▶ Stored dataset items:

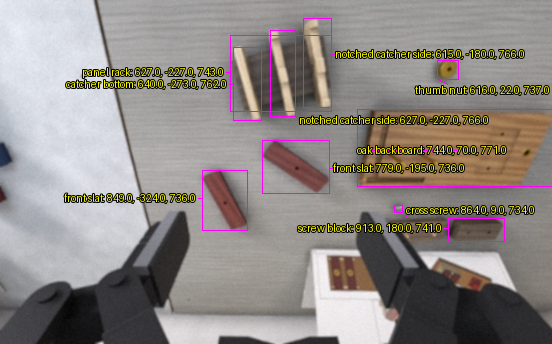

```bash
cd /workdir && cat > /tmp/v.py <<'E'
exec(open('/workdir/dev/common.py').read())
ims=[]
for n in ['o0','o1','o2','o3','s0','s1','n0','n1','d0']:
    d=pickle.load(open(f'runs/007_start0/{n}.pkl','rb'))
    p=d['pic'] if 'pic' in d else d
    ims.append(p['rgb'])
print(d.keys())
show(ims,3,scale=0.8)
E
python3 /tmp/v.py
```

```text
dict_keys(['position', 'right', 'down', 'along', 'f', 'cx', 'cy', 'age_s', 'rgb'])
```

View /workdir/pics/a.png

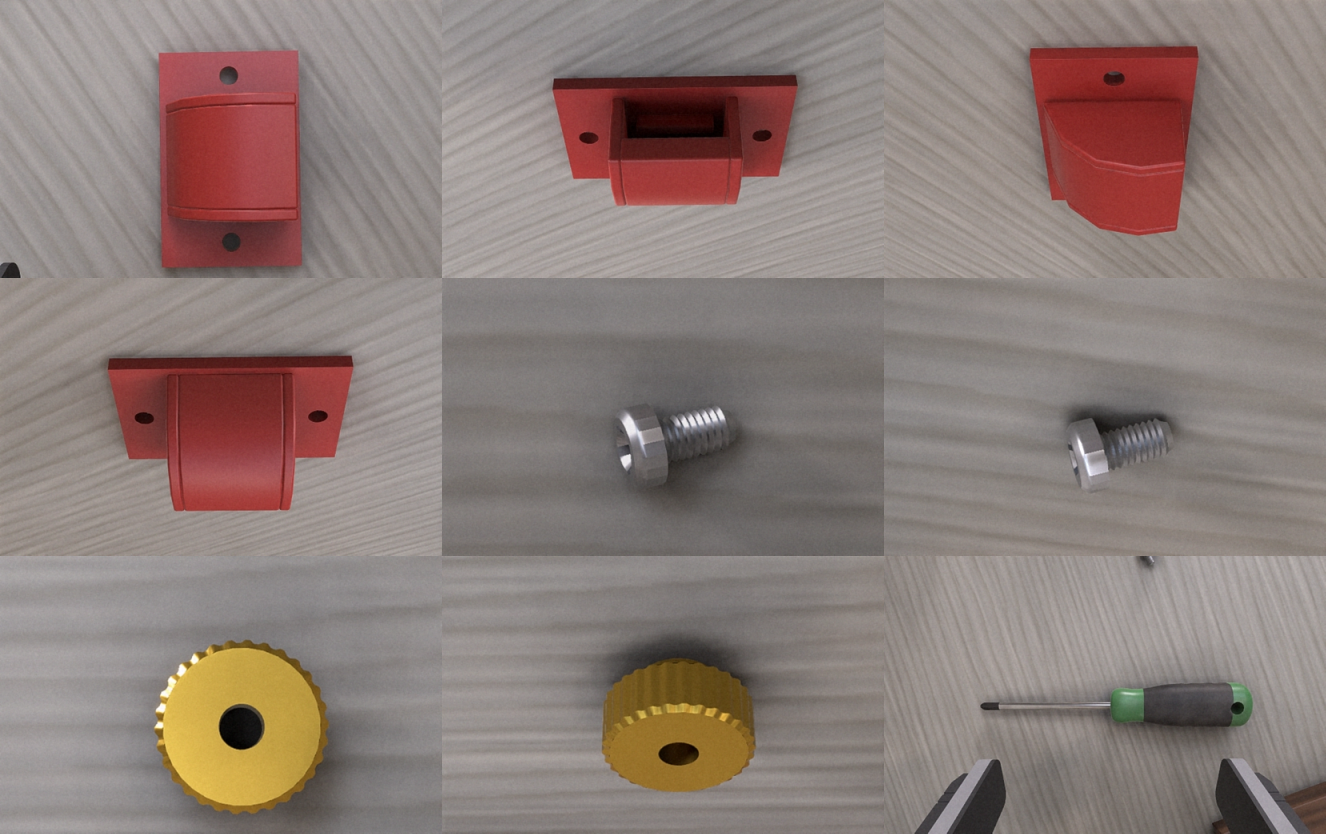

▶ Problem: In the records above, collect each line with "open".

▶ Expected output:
exec(open('/workdir/dev/common.py').read())
    d=pickle.load(open(f'runs/007_start0/{n}.pkl','rb'))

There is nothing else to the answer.